One day I received a phone call. I was sitting on my couch looking out the window, exhausted from my work and knowing I had to go in later that evening to do it all again. I was wondering how long I could live like this. This job was supposed to be temporary, until Bill found something, but now that I knew that wasn’t possible I was thinking that I needed to find a different job. I was very tentatively talking to God about it…my relationship with him was on shaky ground but I was beginning to trust him enough to share some of my heart again.
The phone rang. On the other end of the line was a man named Richard Davis. He was the director of the Developmental Disabilities Ministry of the Georgia Baptist Children’s Home. He introduced himself as a friend of my parents. He said that the ministry he worked for had a need for some house parents in one of the new homes they were setting up, and he thought we might be interested. We discussed what the job entailed, living with and caring for 6 mentally impaired adult men. And the start date…in two weeks. In my way of thinking it seemed too fast for us to get moved back to Georgia. I asked about pay…knowing that ministry pay is usually low. He told me that our housing would be covered, our gas would be covered, our food would be covered, and they provided a van to drive and healthcare benefits, plus a $2000 monthly salary. Virtually no expenses…plus a salary! I am not even kidding. Once I said I was interested he interviewed me ON THE PHONE! We had a serious talk about Bill’s condition because I wanted him to be aware. He asked me if I thought he could handle it and I told him honestly I didn’t know, but that I would be willing to make the move and try if he was willing to hire us. He said, “You’re hired.” Less than five minutes after I opened my heart God supplied my need. And not just a little bit…in a huge way.
Now to tell Bill…
It wasn’t as hard as you might think. He loved the idea of working again. He had insecurities about the job itself and his ability to carry it out, but most of the time he was glad that we found something we could do together. It was the speed at which it all took place that was the difficult part. We informed our landlords, and my boss as soon as we knew. We began packing everything up immediately. The house we would be moving to was newly renovated and since it was a long term home for these men…it still needed to be furnished. Our stuff would have to go into storage. Not knowing exactly what we would need, we had to label everything a bit more specifically than usual and store it accordingly…just in case we needed something. It was all very whirlwind like. Funny thing…once we agreed to this job, our house sold. In one week, everything changed. God proved himself to me…graciously. He did not have to, but he showed himself more than capable of providing our needs. That was a lesson I would need to remember as we went from job to job and house to house over the next few years. But at that time in my life, I only knew what I needed at that moment, and it was provided to us. That was enough.
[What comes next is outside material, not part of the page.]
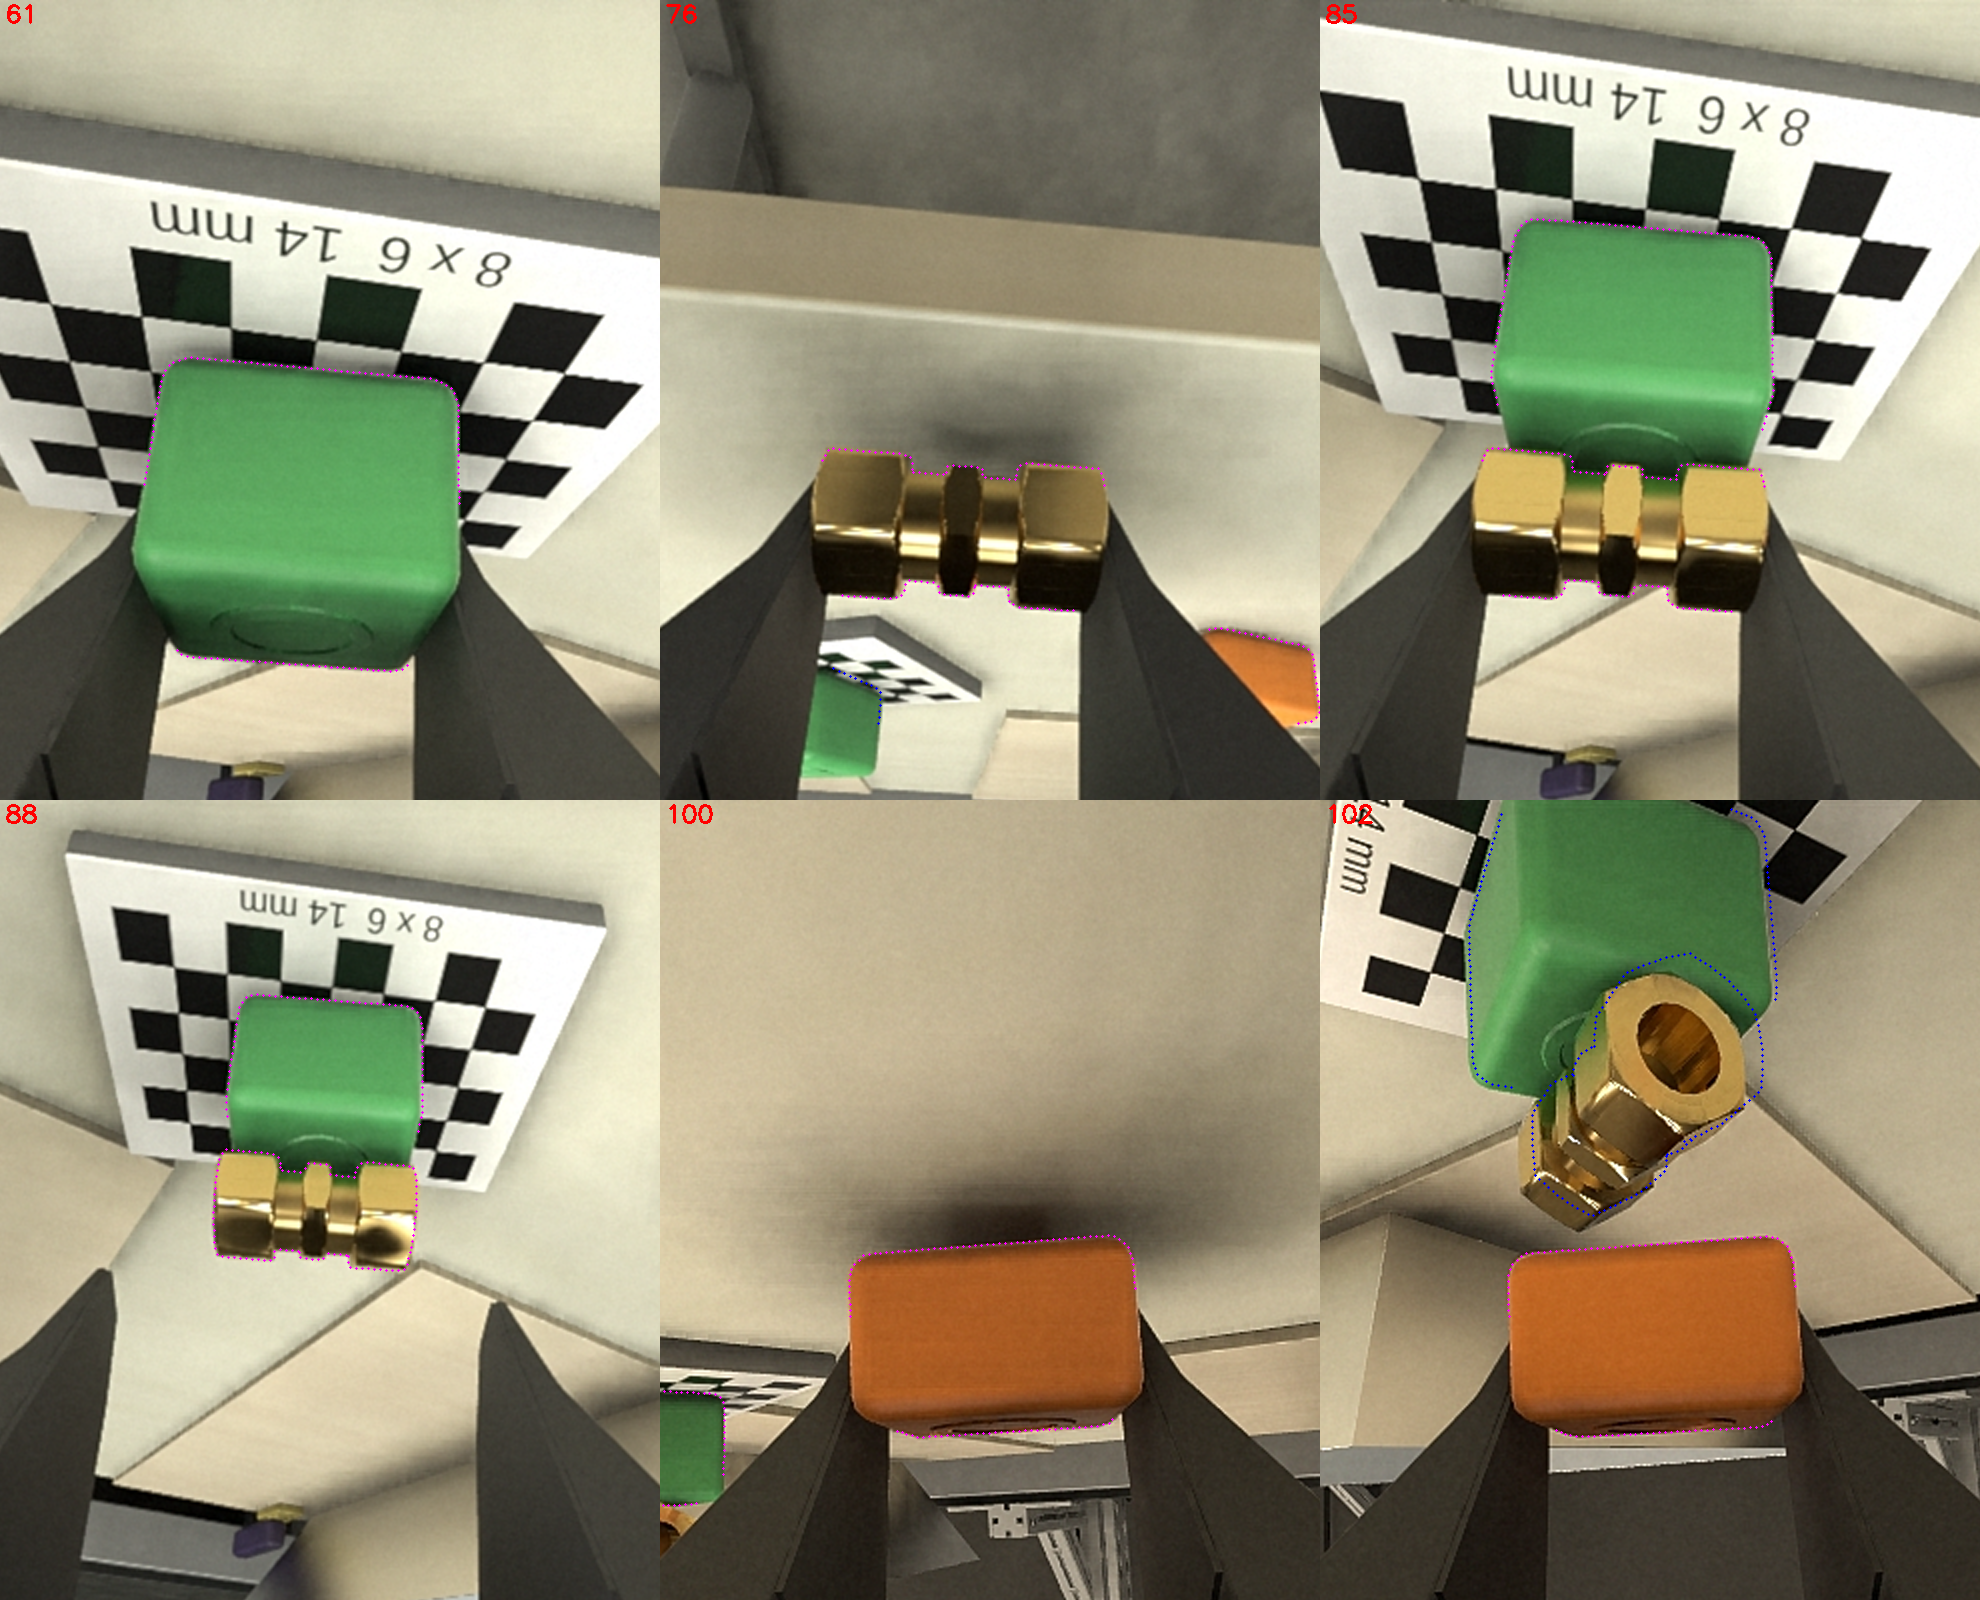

My wrestling time in TN was as precious to me as it was difficult. It was absolutely just what I needed. It is where the emotionless tears that started the telling of my story originated. In my rush to move us back to Georgia, I never had time to truly process all that had taken place up until that time. I was in survival mode…for years. All along the way there are lessons, but this season in TN is where I settled many things with God. I made a choice to stay with him…and with Bill. It was wrestling that resulted in my choosing to trust again. I walk with a limp still, but I know that God has blessed me beyond measure.